5. Isotop Scanning Atau lokasi penempatan placenta.
6. Amniocentesis
Jika 35 – 36 minggu kehamilan tercapai, panduan ultrasound pada amniocentesis
untuk menaksir kematangan paru-paru (rasio lecithin atau spingomyelin [LS] atau
kehadiran phosphatidygliserol) yang dijamin. Kelahiran segera dengan operasi
direkomendasikan jika paru-paru fetal sudah mature.

H. Penatalaksanaan
Menurut Saifuddin (2001) terdapat 2 macam terapi, yaitu :
1. Terapi Ekspektatif
Kalau janin masih kecil sehingga kemungkinan hidup di dunia luar baginya kecil
sekali. Ekspektatif tentu hanya dapat dibenarkan kalau keadaan ibu baik dan
perdarahan sudah berhenti atau sedikit sekali. Syarat bagi terapi ini adalah keadaan
ibu masih baik (Hb-normal) dan perdarahan tidak banyak, besarnya pembukaan, dan
tingkat placenta previa.

2. Terapi Aktif
Kehamilan segera diakhiri sebelum terjadi perdarahan, adapun caranya:
a. Cara Vaginal Untuk mengadakan tekanan pada plasenta dan dengan demikian
menutup pembuluh – pembuluh darah yang terbuka (tamponade plasenta).

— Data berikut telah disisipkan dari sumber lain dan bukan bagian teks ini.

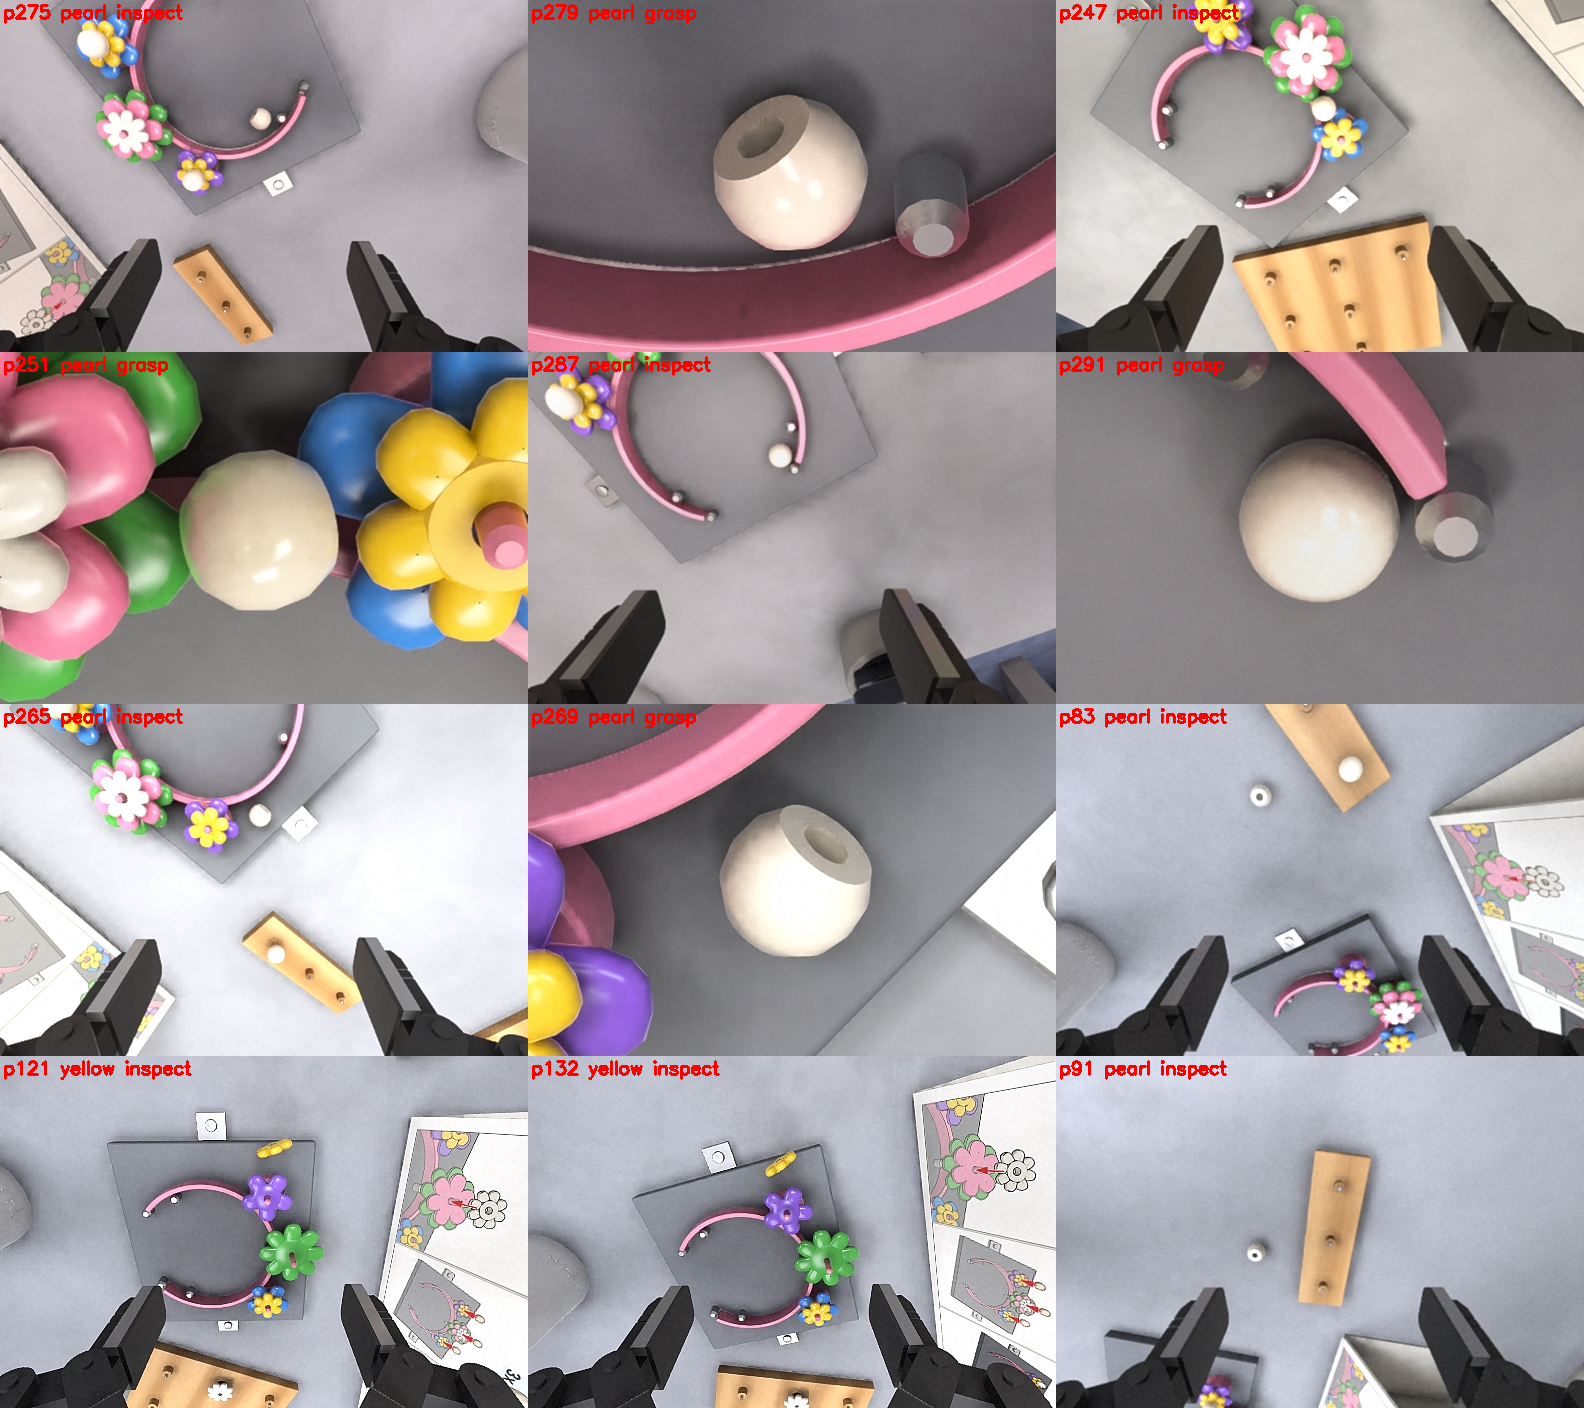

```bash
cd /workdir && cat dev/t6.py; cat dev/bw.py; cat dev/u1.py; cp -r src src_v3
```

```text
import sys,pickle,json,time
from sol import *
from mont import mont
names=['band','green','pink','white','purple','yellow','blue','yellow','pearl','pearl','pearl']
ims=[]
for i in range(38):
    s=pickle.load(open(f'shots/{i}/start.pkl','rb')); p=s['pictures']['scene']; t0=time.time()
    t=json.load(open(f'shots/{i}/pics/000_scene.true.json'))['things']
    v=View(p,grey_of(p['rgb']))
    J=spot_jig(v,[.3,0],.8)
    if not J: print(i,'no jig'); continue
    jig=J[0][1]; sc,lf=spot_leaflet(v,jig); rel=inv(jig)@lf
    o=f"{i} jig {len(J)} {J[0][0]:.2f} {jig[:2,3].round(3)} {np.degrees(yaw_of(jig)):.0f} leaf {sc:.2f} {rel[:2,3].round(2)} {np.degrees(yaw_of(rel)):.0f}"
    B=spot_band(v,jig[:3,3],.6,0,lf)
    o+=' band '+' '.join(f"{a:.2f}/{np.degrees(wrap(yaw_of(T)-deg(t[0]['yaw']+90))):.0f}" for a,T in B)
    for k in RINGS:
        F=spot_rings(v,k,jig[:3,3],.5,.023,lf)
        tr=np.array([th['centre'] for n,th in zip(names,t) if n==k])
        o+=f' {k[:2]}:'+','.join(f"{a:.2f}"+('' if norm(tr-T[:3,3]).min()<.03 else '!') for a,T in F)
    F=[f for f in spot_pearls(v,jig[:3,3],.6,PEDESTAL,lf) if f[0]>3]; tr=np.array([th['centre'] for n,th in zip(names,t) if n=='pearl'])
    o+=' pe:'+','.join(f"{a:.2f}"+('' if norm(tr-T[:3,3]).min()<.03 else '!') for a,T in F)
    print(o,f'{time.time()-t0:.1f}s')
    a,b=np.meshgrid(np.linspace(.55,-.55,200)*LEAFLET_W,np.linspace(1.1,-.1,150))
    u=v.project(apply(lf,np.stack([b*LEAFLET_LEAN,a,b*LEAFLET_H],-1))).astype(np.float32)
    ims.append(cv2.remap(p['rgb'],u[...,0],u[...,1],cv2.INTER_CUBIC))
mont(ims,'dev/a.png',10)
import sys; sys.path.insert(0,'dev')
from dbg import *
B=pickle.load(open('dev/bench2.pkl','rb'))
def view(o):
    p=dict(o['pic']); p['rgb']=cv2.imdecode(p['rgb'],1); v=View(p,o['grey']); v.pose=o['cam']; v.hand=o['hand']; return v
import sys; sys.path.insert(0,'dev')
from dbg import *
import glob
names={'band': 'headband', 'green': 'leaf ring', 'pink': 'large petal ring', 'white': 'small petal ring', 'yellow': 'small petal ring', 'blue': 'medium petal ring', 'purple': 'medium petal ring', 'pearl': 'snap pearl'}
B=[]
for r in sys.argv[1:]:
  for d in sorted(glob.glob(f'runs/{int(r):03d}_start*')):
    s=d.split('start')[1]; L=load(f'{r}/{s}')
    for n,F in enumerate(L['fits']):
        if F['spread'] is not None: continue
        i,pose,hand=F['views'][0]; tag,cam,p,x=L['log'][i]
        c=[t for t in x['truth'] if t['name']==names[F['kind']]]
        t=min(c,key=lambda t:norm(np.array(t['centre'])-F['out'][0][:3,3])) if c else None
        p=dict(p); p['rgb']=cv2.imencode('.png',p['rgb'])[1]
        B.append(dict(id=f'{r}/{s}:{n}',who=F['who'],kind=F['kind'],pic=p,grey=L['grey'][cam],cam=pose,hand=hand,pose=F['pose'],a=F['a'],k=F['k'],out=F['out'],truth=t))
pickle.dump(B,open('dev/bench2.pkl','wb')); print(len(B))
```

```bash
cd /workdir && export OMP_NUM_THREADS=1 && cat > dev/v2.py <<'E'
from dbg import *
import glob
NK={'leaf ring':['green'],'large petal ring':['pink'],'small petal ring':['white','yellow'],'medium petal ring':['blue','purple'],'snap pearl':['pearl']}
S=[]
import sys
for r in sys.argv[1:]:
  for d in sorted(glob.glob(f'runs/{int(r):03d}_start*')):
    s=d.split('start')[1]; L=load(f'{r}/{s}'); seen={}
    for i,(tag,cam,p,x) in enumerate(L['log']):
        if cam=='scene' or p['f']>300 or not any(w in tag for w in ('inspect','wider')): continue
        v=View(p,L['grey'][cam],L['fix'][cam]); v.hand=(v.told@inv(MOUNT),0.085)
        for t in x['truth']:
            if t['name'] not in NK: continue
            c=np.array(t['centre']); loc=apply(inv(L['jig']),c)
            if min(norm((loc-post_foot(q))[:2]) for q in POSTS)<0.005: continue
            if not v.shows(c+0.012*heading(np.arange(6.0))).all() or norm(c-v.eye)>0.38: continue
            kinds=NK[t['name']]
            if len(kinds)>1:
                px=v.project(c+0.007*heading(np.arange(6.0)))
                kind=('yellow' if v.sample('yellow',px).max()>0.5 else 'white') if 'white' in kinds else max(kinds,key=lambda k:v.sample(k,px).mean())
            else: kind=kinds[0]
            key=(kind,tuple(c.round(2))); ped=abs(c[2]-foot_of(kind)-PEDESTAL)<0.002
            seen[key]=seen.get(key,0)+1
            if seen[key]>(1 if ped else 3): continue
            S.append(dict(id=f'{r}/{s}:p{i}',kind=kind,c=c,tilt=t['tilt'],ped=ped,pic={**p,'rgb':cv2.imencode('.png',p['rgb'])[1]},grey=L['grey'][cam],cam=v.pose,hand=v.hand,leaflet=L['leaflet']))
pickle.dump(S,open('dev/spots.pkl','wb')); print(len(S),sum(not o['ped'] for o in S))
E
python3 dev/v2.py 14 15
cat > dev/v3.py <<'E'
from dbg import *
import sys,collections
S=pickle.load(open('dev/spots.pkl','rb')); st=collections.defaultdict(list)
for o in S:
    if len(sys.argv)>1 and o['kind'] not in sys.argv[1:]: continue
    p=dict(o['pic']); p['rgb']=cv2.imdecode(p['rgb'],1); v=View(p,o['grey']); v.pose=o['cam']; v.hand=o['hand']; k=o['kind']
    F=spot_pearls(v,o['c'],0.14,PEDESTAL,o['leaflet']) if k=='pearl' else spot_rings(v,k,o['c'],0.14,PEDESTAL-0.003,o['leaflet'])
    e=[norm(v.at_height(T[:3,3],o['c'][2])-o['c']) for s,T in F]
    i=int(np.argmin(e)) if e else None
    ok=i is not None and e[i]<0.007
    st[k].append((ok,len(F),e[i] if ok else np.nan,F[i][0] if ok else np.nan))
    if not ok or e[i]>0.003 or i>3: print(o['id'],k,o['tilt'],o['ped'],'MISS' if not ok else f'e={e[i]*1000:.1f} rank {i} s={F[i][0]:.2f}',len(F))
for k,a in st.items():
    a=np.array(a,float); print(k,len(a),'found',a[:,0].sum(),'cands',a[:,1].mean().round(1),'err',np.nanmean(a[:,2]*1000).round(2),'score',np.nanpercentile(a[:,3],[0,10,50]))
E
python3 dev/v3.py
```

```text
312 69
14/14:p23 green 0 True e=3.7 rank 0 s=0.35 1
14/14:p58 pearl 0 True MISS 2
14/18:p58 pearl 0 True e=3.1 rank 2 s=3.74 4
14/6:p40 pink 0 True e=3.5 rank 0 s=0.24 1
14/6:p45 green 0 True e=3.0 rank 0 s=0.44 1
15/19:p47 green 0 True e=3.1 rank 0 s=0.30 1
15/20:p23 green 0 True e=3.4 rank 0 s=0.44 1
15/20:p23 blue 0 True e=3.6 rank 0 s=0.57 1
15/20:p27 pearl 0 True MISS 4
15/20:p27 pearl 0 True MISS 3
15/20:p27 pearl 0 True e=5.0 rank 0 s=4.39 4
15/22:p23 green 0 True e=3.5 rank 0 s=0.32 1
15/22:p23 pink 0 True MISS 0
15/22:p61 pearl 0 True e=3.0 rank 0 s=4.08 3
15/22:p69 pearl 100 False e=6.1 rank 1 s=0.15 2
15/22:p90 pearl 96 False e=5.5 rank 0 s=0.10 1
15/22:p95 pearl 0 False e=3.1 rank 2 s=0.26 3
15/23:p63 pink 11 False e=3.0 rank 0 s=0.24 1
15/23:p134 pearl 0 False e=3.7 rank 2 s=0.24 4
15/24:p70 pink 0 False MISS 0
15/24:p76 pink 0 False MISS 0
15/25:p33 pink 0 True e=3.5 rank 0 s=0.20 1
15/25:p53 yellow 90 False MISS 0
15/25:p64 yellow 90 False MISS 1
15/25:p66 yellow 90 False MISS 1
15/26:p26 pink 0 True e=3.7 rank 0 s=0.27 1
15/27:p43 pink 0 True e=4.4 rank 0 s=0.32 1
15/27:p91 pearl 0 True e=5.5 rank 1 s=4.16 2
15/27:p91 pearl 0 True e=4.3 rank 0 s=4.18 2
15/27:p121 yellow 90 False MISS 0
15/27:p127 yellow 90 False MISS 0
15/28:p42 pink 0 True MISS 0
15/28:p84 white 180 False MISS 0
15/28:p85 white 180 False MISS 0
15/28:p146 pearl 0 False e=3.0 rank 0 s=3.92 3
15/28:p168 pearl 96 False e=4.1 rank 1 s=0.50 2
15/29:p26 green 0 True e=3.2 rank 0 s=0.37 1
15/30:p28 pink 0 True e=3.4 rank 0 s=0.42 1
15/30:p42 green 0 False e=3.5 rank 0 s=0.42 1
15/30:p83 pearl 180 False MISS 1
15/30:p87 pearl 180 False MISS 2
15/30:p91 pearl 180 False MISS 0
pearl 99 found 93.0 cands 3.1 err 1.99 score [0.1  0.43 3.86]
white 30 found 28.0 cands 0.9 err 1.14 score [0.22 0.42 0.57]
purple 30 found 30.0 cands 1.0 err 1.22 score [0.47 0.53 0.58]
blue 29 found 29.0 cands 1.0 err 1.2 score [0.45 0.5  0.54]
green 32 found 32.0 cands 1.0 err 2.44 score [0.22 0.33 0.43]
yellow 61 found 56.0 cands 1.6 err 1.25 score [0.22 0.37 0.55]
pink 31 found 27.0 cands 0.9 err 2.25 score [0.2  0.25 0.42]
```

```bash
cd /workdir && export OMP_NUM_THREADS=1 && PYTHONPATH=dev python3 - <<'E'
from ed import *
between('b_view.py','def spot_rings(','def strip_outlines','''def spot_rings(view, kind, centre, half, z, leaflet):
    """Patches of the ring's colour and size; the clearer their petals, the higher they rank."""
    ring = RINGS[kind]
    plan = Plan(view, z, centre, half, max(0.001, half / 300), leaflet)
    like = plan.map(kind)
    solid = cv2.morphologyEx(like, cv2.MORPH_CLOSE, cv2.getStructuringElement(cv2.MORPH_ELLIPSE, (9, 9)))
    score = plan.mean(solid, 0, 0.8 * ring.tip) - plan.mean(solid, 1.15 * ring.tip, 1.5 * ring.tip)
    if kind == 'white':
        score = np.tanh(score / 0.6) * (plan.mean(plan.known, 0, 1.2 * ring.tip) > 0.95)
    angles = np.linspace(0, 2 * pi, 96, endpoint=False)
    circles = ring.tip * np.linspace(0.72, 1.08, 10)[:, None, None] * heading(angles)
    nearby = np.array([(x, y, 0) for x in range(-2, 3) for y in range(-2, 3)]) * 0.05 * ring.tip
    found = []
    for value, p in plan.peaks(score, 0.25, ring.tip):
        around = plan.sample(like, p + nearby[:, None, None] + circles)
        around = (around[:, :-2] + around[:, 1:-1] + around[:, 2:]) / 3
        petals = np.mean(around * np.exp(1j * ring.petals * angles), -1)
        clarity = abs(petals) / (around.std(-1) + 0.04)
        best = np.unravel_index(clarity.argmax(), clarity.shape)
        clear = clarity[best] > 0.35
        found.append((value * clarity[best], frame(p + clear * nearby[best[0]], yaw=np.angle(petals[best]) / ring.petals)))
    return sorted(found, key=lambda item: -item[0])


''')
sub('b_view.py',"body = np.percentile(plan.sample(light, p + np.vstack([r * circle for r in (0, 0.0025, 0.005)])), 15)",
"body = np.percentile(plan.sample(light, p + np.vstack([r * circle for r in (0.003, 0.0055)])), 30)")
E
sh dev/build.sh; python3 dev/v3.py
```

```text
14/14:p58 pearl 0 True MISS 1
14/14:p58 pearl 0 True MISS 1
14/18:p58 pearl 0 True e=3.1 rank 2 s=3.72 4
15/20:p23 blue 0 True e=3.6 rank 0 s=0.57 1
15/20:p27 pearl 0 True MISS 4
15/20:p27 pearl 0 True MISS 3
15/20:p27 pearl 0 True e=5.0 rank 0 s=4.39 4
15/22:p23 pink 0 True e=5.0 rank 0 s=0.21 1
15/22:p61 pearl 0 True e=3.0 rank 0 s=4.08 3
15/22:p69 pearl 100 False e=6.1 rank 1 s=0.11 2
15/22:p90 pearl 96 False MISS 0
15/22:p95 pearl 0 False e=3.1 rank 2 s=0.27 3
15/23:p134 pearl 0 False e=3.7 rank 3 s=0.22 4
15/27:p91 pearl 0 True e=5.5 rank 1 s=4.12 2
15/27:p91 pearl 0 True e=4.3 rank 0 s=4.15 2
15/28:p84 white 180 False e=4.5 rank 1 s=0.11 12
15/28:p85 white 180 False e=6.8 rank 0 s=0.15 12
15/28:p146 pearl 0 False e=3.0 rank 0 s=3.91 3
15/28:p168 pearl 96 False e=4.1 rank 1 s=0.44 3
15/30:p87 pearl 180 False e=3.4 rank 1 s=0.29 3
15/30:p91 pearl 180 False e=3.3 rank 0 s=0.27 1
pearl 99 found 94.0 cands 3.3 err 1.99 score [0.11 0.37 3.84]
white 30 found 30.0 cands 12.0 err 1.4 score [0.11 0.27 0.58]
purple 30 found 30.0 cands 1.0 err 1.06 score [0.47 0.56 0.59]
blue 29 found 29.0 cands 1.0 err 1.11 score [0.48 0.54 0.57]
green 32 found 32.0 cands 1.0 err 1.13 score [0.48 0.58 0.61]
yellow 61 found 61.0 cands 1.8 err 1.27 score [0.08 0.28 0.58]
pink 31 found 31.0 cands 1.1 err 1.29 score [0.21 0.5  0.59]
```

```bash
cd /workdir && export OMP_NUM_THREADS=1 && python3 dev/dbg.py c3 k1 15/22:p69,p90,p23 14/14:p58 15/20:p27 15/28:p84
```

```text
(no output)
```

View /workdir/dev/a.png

b. Cara Sectio caesarea, dengan maksud untuk mengosongkan rahim sehingga
dapat mengadakan retraksi dan menghentikan perdarahan dan juga untuk
mencegah terjadinya robekan cervik yang agak sering dengan usaha persalinan
pervaginam pada placenta previa. Menurut Winkjosastro (2002) prinsip dasar
penanganan placenta previa yaitu, setiap ibu dengan perdarahan antepartum
harus segera dikirim ke rumah sakit yang memiliki fasilitas transfusi darah dan
operasi. Perdarahan yang terjadi pertama kali jarang sekali atau boleh
dikatakan tidak pernah menyebabkan kematian, asal sebelumnya tidak
diperiksa dalam. Biasanya masih terdapat cukup waktu untuk mengirimkan
penderita ke rumah sakit, sebelum terjadi perdarahan berikutnya yang hampir
selalu akan lebih banyak daripada sebelumnya, jangan sekali – kali melakukan
pemeriksaan dalam keadaan siap operasi. Apabila dengan penilaian yang
tenang dan jujur ternyata perdarahan yang telah berlangsung, atau yang akan
berlangsung tidak akan membahayakan ibu dan janin (yang masih hidup) dan
kehamilannya belum cukup 36 minggu, atau taksiran berat janin belum sampai
2500 gram, dan persalinan belum mulai, dapat dibenarkan untuk menunda
persalinan sampai janindapat hidup di luar kandungan lebih baik lagi
(Penanganan Pasif) sebaliknya, kalau perdarahan yang telah berlangsung atau
yang akan berlangsung akan membahayakan ibu dan atau janinnya,
kehamilannya telah cukup 36 minggu, atau taksiran berat janin telah mencapai
2500 gram, atau persalinan telah mulai, maka penanganan pasif harus
ditinggalkan, dan ditempuh penanganan aktif. Dalam hal ini pemeriksaan
dalam dilakukan di meja operasi dalam keadaan siap operasi (Winkjosastro,
2002).
I. Komplikasi
Plasenta previa dapat menyebabkan resiko pada ibu dan janin. Menurut Manuaba (2001),
adapun komplikasi – komplikasi yang terjadi yaitu:
a. Komplikasi pada ibu, antara lain: perdarahan tambahan saat operasi menembus
plasenta dengan inersio di depan, infeksi karena anemia, robekan implantasi plasenta
di bagian belakang segmen bawah rahim, terjadinya ruptura uteri karena susunan
jaringan rapuh dan sulit diketahui.
b. Komplikasi pada janin, antara lain: prematuritas dengan morbiditas dan mortalitas
tinggi, mudah infeksi karena anemia disertai daya tahan rendah, asfiksia intrauterine
sampai dengan kematian. Menurut Chalik (2002), ada tiga komplikasi yang bisa
terjadi pada ibu dan janin antara lain:
1) Terbentuknya segmen bawah rahim secara bertahap terjadilah pelepasan tapak
plasenta dari insersi sehingga terjadi lah perdarahan yang tidak dapat dicegah
berulang kali, penderita anemia dan syok.
2) Plasenta yang berimplantasi di segmen bawah rahim tipis sehingga dengan
mudah jaringan trpoblas infasi menerobos ke dalam miometrium bahkan ke
parametrium dan menjadi sebab dari kejadian placenta akreta dan mungkin
inkerta.
3) Servik dan segmen bawah raim yang rapuh dan kaya akan pembuluh darah
sangat potensial untuk robek disertai oleh perdarahan yang banyak
menyebabkan mortalitas ibu dan perinatal.